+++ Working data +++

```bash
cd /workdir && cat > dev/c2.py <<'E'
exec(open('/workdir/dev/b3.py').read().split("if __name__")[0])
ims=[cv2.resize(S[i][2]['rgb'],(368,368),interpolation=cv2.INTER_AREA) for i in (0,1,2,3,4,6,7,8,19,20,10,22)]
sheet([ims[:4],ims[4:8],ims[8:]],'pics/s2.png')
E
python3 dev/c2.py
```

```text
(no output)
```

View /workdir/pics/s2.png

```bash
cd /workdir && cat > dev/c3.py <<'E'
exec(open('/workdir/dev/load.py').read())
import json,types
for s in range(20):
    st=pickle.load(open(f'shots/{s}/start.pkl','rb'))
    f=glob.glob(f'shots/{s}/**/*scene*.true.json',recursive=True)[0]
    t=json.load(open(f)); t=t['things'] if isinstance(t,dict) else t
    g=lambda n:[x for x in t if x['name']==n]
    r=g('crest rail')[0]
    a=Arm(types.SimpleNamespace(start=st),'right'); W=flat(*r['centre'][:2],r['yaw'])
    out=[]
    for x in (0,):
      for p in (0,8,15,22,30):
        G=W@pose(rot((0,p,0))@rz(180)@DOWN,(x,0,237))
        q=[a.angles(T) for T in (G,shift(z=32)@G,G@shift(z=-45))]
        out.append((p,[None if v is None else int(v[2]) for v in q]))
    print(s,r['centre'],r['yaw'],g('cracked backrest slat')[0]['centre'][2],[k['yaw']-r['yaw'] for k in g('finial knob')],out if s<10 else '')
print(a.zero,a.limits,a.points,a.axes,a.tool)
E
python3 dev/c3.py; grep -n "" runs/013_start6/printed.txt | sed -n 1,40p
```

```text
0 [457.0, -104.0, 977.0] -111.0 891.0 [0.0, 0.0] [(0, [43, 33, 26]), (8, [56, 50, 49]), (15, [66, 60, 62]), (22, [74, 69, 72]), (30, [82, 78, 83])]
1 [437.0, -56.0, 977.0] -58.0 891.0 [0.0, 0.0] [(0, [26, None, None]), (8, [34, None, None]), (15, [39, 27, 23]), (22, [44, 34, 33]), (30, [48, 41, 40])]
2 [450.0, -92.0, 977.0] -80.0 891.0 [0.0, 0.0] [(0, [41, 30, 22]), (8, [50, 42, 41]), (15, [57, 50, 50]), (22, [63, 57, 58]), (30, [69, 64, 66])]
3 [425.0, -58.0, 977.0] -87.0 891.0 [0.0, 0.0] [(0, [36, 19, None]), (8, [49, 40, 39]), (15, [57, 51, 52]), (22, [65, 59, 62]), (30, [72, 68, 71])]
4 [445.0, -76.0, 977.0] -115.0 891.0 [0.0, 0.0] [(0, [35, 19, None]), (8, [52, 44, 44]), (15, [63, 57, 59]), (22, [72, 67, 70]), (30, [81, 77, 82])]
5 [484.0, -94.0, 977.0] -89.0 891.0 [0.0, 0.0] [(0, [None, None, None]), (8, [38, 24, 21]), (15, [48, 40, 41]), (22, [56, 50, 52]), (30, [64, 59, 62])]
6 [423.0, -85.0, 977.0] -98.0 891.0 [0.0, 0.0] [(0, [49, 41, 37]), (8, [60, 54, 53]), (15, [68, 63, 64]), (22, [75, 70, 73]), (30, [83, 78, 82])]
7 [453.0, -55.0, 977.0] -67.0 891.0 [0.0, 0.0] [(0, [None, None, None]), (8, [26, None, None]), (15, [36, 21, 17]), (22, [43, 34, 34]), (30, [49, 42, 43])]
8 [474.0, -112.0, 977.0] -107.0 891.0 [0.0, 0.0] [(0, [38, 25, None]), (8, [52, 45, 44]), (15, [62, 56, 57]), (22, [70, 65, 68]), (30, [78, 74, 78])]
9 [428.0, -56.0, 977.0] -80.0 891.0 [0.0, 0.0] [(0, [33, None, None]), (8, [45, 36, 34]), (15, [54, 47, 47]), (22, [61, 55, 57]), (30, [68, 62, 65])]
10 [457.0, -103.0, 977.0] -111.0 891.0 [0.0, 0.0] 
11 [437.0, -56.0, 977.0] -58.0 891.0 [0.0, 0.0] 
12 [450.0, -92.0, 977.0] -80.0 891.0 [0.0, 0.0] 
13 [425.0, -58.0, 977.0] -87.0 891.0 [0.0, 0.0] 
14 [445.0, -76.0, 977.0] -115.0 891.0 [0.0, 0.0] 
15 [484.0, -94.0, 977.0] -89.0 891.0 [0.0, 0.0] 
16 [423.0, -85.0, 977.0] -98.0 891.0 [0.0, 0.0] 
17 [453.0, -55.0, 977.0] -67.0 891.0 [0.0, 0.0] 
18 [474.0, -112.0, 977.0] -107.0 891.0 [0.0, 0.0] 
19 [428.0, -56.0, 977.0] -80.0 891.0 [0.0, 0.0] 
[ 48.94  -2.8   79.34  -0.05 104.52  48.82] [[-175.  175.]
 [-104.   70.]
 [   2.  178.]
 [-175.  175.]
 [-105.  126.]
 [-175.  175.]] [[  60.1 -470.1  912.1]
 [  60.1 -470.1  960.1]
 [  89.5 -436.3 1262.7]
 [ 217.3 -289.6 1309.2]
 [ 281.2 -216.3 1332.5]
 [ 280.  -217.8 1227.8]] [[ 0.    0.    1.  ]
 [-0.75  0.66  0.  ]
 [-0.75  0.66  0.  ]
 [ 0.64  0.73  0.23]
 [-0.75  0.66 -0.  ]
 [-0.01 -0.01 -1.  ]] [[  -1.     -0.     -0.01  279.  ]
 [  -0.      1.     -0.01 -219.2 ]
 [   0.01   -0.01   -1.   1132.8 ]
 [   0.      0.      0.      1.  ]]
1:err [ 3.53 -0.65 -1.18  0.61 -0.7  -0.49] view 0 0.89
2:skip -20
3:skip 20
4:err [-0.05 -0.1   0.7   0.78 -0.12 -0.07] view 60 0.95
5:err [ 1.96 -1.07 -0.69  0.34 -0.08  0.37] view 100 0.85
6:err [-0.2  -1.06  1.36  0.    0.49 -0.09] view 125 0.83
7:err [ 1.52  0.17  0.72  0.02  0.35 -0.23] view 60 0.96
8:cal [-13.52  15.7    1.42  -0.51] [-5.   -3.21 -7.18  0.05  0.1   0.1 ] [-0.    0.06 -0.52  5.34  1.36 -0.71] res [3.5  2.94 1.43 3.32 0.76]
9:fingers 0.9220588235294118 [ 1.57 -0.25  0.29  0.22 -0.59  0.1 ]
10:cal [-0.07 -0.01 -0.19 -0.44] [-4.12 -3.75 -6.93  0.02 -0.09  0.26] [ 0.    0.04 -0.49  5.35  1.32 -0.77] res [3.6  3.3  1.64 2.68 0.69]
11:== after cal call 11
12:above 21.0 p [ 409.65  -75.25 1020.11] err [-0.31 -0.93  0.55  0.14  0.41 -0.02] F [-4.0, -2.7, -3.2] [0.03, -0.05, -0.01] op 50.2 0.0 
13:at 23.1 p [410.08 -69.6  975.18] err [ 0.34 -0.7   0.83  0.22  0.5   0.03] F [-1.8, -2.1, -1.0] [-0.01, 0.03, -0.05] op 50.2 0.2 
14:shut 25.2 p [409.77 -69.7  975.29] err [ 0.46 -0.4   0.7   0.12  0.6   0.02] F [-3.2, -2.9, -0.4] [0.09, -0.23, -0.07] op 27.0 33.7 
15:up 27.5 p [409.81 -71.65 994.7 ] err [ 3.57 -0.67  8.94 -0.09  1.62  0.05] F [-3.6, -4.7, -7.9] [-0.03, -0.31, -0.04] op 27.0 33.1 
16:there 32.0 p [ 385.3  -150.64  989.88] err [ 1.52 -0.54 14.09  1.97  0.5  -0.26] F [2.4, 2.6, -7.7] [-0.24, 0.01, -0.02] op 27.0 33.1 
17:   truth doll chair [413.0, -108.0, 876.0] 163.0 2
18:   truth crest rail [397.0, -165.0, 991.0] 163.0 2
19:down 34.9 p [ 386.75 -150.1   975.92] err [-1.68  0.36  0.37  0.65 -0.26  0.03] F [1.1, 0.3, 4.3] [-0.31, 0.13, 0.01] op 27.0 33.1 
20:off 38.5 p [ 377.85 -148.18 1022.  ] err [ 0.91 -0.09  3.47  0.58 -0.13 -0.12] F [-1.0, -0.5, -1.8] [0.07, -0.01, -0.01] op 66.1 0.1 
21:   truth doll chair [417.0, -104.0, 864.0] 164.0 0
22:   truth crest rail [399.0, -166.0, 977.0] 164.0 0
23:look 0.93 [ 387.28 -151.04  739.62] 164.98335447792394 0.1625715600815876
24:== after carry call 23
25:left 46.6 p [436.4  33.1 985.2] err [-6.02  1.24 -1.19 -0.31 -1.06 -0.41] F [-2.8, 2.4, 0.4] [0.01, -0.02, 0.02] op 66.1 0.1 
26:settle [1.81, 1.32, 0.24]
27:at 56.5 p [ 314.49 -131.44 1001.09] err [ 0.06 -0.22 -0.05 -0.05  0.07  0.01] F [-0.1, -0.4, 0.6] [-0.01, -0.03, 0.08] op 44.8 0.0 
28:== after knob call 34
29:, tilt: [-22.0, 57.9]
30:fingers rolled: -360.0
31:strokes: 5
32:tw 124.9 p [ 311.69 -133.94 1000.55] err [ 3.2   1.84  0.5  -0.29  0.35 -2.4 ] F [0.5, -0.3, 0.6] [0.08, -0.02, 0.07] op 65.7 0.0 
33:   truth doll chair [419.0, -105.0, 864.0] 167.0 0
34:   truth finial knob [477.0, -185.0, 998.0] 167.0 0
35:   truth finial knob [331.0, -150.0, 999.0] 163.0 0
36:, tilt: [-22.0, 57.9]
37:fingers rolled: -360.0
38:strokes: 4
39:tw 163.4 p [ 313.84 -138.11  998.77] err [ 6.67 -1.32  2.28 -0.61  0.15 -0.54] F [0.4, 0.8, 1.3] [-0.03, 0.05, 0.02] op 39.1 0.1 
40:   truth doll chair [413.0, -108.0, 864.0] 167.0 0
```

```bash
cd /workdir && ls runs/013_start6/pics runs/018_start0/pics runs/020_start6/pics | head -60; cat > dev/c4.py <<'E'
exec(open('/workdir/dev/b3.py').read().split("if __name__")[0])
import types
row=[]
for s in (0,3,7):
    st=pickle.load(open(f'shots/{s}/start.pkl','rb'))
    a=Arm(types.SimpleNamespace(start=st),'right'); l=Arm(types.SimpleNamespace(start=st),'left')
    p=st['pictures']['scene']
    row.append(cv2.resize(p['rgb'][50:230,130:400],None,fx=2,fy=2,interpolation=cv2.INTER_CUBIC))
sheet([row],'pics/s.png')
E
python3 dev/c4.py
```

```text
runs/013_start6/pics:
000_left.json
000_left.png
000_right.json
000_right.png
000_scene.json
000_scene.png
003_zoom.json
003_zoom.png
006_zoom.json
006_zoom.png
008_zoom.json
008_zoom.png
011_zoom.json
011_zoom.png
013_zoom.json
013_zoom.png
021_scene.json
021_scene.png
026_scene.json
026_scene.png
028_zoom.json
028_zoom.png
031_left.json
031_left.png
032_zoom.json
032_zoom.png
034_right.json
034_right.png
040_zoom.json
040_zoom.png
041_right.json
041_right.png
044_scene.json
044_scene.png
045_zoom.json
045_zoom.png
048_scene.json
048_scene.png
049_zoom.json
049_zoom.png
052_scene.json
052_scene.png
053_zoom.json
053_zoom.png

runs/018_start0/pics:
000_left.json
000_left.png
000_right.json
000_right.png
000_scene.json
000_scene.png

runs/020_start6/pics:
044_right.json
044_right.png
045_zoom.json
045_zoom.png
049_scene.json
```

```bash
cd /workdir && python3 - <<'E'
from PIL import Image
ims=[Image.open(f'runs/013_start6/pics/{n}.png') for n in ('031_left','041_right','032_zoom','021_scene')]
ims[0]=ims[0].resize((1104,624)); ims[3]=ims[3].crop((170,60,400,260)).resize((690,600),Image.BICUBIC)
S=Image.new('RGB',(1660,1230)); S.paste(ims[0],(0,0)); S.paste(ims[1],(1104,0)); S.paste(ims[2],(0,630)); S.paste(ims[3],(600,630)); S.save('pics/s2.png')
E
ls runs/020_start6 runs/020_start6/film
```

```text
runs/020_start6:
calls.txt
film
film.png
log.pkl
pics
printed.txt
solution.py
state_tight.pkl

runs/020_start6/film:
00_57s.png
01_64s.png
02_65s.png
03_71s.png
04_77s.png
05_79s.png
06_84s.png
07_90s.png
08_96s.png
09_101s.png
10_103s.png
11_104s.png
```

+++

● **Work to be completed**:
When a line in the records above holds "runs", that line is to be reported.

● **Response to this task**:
python3 dev/c3.py; grep -n "" runs/013_start6/printed.txt | sed -n 1,40p
cd /workdir && ls runs/013_start6/pics runs/018_start0/pics runs/020_start6/pics | head -60; cat > dev/c4.py <<'E'
runs/013_start6/pics:
runs/018_start0/pics:
runs/020_start6/pics:
ims=[Image.open(f'runs/013_start6/pics/{n}.png') for n in ('031_left','041_right','032_zoom','021_scene')]
ls runs/020_start6 runs/020_start6/film
runs/020_start6:
runs/020_start6/film:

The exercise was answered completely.